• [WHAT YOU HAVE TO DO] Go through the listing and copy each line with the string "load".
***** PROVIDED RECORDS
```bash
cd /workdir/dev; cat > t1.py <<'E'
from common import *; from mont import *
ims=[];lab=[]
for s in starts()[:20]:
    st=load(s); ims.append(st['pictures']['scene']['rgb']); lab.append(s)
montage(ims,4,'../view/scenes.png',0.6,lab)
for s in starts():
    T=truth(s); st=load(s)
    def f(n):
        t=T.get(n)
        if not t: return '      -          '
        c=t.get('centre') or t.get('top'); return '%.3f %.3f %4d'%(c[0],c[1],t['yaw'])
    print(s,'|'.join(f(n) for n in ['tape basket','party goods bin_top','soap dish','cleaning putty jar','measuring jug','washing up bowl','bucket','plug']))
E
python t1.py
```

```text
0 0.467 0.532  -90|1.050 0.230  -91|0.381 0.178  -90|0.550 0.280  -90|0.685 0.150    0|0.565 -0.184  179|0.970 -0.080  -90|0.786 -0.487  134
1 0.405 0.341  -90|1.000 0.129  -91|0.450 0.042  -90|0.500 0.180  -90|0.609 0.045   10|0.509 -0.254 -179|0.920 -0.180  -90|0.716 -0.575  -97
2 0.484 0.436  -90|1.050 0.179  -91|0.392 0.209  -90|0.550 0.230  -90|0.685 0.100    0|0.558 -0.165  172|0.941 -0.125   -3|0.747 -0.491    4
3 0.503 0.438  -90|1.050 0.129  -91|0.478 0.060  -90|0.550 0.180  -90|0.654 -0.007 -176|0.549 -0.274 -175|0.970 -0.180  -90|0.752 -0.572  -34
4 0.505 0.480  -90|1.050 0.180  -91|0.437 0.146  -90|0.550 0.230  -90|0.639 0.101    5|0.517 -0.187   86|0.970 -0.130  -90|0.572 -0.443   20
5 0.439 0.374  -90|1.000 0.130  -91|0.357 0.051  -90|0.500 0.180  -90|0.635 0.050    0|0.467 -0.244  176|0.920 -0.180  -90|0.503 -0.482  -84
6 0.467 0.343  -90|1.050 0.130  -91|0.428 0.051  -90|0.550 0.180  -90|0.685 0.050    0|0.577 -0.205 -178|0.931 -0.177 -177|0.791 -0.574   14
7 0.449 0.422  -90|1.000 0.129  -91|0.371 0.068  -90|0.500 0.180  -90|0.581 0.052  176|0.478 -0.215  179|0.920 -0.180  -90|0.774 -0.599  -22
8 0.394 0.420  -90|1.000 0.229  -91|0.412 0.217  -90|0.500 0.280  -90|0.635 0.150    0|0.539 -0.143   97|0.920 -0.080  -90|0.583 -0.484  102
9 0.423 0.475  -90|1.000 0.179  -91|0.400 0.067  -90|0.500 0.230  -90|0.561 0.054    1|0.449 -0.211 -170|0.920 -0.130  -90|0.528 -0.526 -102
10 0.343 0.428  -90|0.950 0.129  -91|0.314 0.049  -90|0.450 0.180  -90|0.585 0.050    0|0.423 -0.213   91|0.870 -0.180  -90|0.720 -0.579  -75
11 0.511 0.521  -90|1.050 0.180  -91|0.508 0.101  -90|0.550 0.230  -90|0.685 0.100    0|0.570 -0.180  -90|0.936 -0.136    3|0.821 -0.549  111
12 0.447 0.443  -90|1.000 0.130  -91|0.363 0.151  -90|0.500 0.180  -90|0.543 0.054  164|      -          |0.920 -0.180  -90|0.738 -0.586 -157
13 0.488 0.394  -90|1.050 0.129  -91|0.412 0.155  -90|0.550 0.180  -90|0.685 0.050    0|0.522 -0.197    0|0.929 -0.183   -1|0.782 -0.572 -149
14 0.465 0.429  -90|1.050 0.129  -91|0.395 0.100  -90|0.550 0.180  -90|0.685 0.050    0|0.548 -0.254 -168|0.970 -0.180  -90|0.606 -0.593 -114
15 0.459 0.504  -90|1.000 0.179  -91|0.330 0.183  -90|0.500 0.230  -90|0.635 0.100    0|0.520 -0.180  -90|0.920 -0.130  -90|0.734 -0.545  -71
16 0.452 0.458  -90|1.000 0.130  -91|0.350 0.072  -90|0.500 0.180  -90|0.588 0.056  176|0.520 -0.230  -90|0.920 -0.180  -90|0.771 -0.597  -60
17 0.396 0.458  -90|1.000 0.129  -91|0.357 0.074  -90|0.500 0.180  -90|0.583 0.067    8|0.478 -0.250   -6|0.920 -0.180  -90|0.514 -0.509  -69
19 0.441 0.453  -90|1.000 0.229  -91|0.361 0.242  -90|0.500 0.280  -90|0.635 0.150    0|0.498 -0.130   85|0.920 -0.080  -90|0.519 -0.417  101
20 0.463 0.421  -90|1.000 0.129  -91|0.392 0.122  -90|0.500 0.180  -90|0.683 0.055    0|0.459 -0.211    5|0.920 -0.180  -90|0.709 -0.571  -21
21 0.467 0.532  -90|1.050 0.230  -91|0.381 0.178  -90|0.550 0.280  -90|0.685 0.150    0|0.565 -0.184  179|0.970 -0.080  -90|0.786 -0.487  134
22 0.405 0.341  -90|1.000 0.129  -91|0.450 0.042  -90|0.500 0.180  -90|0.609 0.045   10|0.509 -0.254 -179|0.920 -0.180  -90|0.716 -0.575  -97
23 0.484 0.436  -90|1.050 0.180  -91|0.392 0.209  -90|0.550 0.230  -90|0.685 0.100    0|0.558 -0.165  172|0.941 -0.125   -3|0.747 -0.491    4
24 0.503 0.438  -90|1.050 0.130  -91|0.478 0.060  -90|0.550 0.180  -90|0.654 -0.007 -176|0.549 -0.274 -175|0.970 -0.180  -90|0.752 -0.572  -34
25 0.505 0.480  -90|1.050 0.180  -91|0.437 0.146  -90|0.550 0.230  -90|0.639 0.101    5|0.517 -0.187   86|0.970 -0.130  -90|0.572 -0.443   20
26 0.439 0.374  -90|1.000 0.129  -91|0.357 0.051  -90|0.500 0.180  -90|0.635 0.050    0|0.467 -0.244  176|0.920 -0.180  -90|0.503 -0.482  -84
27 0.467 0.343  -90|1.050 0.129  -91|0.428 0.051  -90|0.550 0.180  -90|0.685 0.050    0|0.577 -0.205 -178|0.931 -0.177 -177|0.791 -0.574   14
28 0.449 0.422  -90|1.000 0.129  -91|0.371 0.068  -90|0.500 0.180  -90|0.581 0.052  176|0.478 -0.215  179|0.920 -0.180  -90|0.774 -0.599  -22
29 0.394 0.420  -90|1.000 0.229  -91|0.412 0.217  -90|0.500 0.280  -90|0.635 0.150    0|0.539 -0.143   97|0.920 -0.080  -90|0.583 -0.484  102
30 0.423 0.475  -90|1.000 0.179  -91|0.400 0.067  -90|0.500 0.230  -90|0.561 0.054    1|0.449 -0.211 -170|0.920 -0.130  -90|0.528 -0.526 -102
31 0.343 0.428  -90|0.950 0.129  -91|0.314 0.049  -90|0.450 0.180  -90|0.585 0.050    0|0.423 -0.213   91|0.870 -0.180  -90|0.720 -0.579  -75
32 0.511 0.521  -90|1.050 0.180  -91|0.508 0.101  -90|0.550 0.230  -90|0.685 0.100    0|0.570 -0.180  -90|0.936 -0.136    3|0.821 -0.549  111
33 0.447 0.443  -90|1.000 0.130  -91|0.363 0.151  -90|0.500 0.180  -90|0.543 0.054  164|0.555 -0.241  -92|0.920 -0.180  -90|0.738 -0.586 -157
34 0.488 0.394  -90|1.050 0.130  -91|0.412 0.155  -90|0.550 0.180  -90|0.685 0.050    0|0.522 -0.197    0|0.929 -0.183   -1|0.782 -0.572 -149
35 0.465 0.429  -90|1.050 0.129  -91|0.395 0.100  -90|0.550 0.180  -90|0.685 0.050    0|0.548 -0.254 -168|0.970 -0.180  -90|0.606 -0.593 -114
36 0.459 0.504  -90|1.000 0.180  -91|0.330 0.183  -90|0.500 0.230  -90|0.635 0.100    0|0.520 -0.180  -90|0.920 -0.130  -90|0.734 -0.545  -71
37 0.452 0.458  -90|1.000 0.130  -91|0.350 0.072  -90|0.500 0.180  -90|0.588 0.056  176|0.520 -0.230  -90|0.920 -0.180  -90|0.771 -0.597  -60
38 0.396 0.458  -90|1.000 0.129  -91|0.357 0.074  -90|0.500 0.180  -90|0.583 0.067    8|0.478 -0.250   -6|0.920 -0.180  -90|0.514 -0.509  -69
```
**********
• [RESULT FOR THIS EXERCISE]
    st=load(s); ims.append(st['pictures']['scene']['rgb']); lab.append(s)
    T=truth(s); st=load(s)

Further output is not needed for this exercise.